Parse FHIR bundles as plain Python dicts using .get() access throughout, with no fhir.resources dependency. FHIRBundleParser.parse_bundle() indexes bundle entries by resourceType and by id (covering both resource.id and entry.fullUrl), then dispatches to extract_* methods that return flat record dicts aligned with the Silver schemas.
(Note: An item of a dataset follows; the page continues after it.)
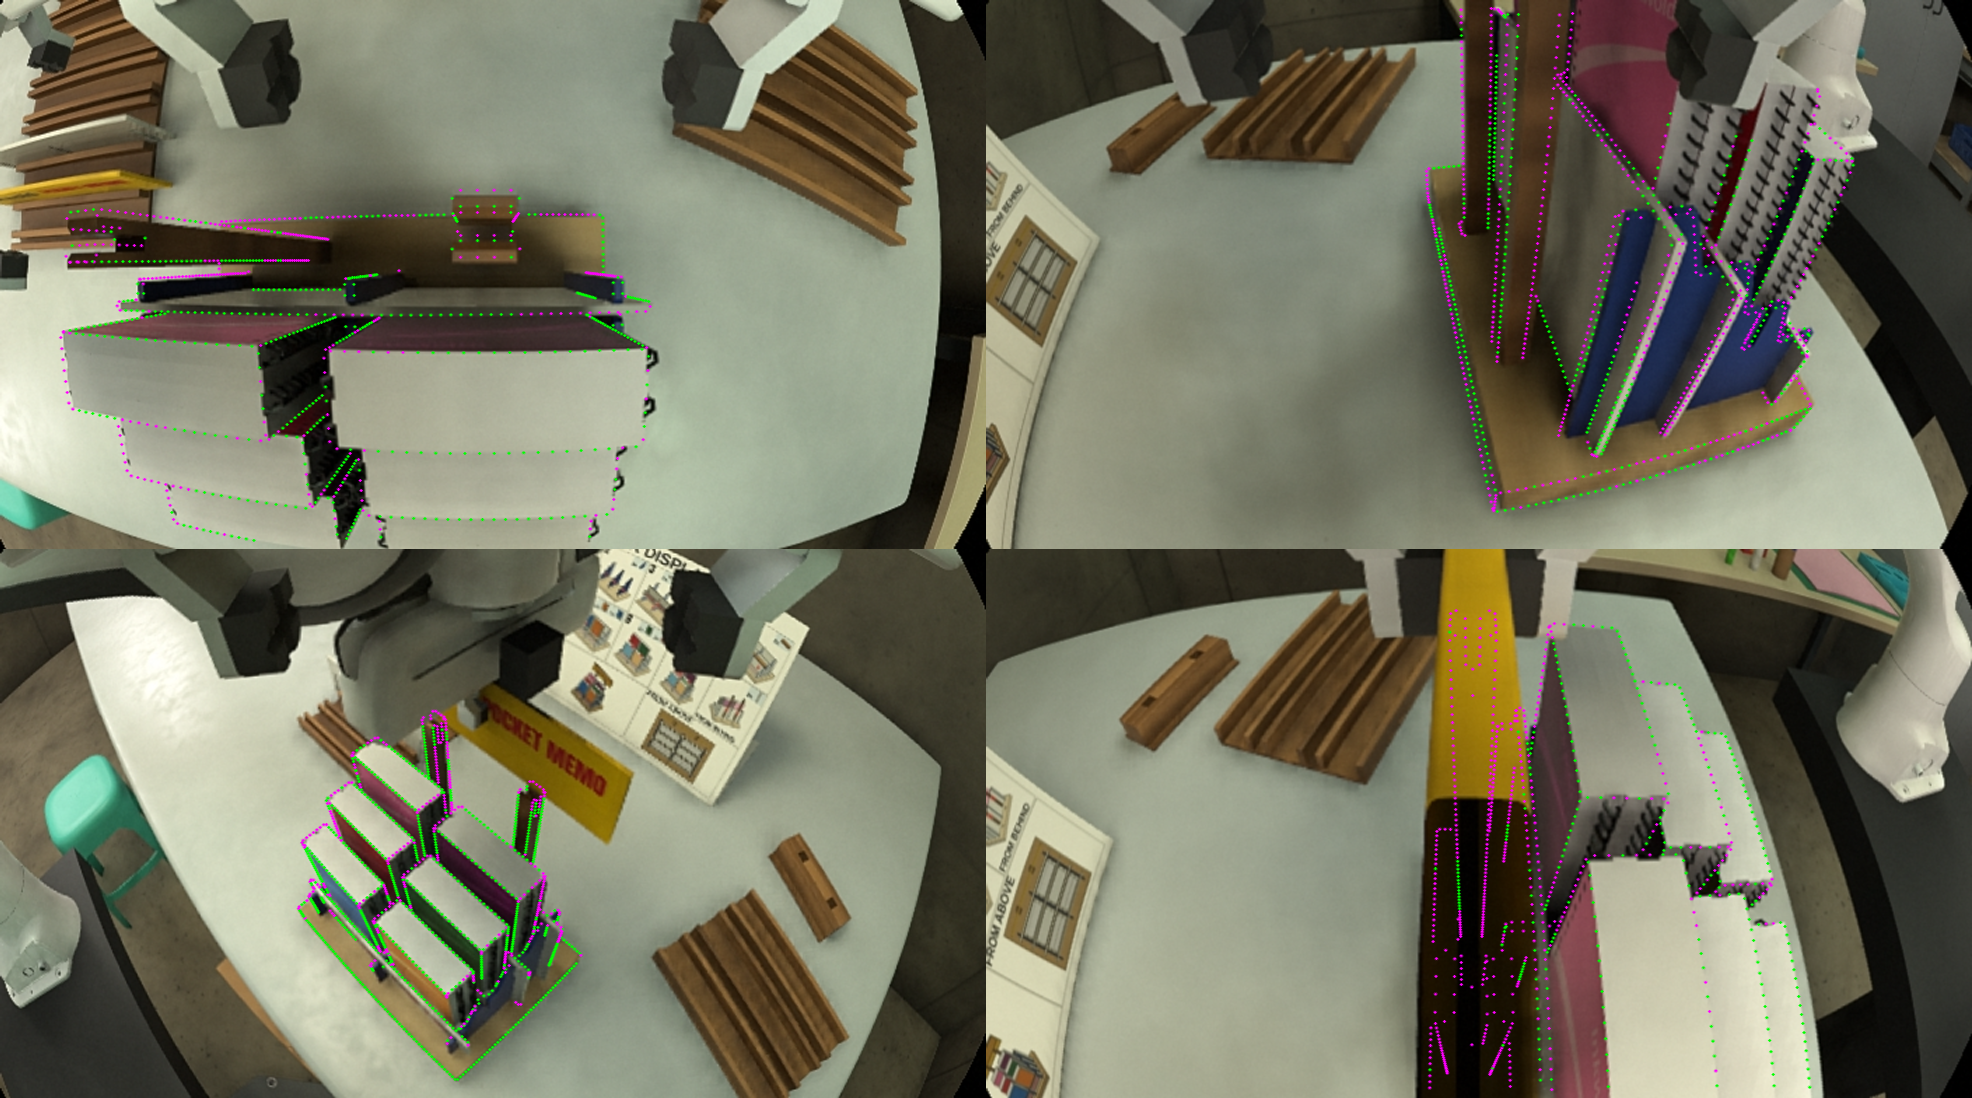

A strip_reference() helper normalizes urn:uuid:, Type/id, and bare-id references. extract_soap_note(doc_ref, binary_index=None) resolves both inline attachments and Binary-by-url references.

pydicom (ADR-006) is imported lazily inside _extract_dicom_headers so the module loads and tests run without it installed.

Alternatives considered

Option Pros Cons Why rejected
fhir.resources typed models (spec sketch) Standards-validated, IDE autocomplete Heavy dep in Spark UDFs; strict validation fails on Synthea quirks; attribute access conflicts with the .get() rule Friction outweighs typing benefit on synthetic data
fhirclient / other FHIR SDK Similar typing Same dependency-weight and validation issues Same as above
Dict-based .get() parsing (chosen) Tolerant of optional/odd fields, zero heavy deps, matches transform rules, trivially testable No compile-time schema guarantees Schema is enforced downstream in Silver validation (Session 2) instead

Consequences

Positive: - Transforms stay pure and import-light — drop straight into Fabric Spark UDFs. - Tolerant of real Synthea quirks (urn:uuid:, inline attachments, bare Codings). - Easy to unit test with small inline dicts and one compact fixture.

Negative: - No compile-time FHIR schema validation; field-name typos surface only at runtime/test. Mitigated by full test coverage and downstream Silver schema validation (Session 2).

Neutral: - Diverges from the spec's literal fhir.resources sketch; the spec's intent (extract all resource types, decode SOAP, metadata-only DICOM/genomics) is fully preserved.

Implementation notes

  • local/transforms/fhir_parser.pyFHIRBundleParser, strip_reference, helpers.
  • Section detection maps both Markdown clinical headers ("# Chief Complaint", "# Assessment and Plan") and classic "SUBJECTIVE:/OBJECTIVE:" markers to S/O/A/P flags (ADR-005). Coherent notes lack an Objective section, so has_objective is frequently False — honest, documented behavior, not a bug.
  • has_pathogenic_variant uses negation-aware text detection so "No pathogenic variants detected" → False (ADR-007).
  • tests/test_fhir_parser.py, tests/test_silver_soap_notes.py — full coverage on the synthetic tests/fixtures/sample_bundle.json.